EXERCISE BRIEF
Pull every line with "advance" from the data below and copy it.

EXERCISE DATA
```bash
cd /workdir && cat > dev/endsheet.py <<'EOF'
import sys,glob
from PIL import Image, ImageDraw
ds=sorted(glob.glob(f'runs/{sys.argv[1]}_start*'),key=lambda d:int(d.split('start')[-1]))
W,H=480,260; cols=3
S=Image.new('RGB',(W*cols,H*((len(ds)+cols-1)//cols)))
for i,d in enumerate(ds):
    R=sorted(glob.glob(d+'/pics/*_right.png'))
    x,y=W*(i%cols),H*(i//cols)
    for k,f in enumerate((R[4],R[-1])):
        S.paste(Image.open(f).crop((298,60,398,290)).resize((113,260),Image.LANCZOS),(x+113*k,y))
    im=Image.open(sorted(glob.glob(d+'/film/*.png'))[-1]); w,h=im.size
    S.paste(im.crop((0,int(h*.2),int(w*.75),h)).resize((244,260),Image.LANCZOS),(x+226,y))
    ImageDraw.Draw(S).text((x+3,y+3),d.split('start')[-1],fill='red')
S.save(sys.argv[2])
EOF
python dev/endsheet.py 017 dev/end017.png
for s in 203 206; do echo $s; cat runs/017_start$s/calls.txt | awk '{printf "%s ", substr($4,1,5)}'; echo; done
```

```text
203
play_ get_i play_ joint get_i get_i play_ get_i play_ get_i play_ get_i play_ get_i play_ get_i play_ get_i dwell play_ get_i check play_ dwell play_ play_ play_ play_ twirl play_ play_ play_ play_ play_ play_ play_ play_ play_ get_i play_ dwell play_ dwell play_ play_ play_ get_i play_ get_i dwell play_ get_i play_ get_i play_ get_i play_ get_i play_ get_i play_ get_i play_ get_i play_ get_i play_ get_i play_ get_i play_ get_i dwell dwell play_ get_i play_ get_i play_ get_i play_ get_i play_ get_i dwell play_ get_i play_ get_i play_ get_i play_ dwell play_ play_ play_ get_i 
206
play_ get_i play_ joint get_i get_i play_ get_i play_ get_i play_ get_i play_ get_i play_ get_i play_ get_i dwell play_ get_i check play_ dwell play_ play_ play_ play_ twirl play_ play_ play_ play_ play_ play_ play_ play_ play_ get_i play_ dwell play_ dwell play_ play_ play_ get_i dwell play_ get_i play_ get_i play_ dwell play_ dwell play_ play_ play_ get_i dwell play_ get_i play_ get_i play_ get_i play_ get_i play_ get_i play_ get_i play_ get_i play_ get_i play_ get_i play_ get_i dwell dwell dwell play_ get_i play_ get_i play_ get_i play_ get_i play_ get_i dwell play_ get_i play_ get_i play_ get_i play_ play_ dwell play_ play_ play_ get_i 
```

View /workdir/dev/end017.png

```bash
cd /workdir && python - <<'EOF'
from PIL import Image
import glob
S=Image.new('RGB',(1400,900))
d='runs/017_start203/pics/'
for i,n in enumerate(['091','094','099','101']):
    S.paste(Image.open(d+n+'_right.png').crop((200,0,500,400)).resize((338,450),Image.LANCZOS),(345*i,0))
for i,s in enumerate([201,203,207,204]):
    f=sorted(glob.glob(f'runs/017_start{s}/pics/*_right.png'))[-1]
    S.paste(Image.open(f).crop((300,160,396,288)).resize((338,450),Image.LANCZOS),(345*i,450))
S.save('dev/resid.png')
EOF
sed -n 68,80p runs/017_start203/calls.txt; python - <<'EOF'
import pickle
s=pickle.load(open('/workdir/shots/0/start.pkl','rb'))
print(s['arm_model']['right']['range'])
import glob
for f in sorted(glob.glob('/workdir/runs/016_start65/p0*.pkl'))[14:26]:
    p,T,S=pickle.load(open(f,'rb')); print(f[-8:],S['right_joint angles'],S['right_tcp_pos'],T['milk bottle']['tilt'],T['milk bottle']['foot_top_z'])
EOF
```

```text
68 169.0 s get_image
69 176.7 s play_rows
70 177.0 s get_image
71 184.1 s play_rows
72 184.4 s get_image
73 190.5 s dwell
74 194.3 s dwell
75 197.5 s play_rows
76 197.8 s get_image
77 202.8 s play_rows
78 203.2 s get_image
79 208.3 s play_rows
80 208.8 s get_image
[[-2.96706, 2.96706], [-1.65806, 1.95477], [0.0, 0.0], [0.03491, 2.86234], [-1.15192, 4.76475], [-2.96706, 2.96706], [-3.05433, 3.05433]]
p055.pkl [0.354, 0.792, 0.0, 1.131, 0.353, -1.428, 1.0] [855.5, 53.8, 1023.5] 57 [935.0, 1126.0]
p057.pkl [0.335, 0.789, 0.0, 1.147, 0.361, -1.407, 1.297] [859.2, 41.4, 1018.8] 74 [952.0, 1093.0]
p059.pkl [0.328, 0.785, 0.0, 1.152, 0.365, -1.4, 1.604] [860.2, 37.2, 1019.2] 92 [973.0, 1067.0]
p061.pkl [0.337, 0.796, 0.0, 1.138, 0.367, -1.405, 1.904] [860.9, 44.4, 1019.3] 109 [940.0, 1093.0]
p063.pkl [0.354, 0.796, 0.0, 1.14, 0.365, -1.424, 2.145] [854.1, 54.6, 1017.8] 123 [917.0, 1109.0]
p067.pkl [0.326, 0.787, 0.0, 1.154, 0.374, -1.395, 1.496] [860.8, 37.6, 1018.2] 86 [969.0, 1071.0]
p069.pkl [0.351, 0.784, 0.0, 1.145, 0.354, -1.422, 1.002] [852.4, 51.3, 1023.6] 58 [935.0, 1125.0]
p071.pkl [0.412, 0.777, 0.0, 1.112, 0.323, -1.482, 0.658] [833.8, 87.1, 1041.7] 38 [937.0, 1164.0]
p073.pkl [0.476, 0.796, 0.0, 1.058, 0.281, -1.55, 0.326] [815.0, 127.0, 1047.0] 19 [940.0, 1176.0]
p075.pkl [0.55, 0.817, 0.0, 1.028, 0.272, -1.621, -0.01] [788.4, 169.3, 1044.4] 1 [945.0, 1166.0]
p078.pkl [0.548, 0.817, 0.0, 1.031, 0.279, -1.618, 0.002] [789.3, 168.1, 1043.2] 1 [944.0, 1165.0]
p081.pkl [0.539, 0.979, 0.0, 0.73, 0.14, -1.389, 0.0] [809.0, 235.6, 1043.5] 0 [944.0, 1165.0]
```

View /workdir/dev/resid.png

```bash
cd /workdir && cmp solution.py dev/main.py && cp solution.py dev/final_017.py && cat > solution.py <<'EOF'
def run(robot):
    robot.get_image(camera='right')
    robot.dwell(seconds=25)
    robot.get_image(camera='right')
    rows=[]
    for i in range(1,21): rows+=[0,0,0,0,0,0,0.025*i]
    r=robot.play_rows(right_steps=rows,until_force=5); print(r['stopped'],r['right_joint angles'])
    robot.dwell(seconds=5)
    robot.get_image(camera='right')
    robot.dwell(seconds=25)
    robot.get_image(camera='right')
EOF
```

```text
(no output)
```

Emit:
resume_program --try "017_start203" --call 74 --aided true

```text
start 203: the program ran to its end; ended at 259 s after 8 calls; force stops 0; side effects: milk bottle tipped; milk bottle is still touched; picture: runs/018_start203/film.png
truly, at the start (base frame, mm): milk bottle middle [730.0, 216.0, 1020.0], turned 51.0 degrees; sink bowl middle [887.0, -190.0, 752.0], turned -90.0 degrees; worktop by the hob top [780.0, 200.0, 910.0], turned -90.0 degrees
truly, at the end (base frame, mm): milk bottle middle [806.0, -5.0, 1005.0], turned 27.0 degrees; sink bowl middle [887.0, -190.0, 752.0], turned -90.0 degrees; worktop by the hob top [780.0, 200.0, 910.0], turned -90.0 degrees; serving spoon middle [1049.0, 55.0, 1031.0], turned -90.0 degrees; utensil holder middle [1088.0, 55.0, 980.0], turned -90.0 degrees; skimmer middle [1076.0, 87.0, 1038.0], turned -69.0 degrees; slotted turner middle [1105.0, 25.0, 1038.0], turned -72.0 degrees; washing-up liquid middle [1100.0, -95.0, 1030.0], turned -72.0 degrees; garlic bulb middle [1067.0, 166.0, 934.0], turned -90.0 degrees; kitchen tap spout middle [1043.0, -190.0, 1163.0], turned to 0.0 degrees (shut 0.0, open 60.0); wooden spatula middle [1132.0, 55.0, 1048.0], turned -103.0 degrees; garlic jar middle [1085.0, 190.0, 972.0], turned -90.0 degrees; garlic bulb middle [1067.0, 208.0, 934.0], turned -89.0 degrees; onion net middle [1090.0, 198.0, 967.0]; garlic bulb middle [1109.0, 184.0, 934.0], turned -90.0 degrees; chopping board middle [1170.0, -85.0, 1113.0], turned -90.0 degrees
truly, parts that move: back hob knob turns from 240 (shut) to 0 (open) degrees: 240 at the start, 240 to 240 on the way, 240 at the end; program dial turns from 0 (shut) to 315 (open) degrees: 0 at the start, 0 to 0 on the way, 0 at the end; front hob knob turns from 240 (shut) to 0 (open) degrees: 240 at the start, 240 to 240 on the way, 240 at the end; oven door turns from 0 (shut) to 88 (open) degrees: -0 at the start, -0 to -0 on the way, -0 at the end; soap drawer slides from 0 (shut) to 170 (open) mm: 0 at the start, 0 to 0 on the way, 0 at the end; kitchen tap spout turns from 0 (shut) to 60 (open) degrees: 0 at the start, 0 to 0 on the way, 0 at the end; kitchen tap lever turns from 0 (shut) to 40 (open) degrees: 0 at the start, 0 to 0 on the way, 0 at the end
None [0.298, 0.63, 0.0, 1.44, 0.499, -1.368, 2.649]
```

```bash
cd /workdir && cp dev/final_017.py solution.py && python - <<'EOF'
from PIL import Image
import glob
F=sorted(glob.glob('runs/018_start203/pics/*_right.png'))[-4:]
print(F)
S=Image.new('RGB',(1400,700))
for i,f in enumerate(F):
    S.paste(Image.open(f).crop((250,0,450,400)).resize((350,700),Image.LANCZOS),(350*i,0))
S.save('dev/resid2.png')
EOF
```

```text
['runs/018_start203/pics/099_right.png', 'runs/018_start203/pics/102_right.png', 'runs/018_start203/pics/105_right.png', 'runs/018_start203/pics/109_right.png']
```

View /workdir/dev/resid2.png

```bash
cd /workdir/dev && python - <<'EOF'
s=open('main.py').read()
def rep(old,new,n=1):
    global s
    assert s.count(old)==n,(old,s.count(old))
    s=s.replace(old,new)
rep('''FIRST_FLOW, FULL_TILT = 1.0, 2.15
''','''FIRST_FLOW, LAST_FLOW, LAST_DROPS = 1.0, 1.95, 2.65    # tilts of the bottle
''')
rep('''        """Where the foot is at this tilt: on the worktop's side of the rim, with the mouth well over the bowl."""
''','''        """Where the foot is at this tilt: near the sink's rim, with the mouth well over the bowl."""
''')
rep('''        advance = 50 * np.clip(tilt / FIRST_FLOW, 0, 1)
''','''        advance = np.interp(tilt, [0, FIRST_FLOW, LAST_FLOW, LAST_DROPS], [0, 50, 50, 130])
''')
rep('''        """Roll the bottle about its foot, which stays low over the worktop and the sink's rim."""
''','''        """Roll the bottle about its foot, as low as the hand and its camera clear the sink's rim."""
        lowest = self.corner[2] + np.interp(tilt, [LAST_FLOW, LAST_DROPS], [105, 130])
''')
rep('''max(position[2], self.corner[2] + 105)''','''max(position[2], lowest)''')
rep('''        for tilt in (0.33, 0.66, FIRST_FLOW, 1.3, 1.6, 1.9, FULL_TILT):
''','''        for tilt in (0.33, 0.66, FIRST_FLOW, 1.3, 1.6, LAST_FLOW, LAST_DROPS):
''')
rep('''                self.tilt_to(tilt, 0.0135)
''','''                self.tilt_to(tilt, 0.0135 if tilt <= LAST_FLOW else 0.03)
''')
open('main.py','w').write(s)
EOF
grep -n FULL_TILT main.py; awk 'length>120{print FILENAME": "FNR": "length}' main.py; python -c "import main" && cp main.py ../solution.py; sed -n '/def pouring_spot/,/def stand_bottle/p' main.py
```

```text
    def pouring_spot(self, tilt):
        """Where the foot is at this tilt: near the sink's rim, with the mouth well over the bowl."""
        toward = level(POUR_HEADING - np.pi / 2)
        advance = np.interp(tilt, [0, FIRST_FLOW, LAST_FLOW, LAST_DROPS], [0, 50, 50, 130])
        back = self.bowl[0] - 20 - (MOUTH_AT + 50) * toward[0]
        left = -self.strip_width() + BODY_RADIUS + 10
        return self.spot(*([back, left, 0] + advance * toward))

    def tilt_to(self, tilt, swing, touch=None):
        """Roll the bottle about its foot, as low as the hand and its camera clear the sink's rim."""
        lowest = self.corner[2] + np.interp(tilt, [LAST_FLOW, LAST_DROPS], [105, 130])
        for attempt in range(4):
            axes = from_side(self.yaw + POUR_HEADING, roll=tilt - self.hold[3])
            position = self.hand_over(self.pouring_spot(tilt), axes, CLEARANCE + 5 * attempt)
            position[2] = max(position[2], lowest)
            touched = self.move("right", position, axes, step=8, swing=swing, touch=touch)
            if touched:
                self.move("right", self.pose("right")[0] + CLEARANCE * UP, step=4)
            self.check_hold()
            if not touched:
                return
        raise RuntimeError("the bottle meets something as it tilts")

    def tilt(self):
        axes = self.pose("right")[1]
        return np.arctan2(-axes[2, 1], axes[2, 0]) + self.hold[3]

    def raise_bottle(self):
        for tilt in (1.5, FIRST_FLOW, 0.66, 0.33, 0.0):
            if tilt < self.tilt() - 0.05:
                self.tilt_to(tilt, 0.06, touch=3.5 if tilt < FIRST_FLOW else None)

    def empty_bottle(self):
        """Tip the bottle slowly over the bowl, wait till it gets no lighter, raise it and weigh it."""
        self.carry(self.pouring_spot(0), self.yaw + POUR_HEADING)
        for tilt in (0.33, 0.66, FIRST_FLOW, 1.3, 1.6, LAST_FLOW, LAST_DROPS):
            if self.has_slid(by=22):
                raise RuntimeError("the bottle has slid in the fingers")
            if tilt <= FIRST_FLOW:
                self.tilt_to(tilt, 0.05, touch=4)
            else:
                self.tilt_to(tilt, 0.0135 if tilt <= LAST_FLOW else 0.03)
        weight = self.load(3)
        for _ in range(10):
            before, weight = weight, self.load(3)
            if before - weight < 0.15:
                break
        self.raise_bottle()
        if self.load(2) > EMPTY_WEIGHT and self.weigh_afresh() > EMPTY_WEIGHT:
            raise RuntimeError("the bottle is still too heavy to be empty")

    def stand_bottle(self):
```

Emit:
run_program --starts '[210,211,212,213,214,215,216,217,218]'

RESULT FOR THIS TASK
rep('''        advance = 50 * np.clip(tilt / FIRST_FLOW, 0, 1)
''','''        advance = np.interp(tilt, [0, FIRST_FLOW, LAST_FLOW, LAST_DROPS], [0, 50, 50, 130])
        advance = np.interp(tilt, [0, FIRST_FLOW, LAST_FLOW, LAST_DROPS], [0, 50, 50, 130])
        return self.spot(*([back, left, 0] + advance * toward))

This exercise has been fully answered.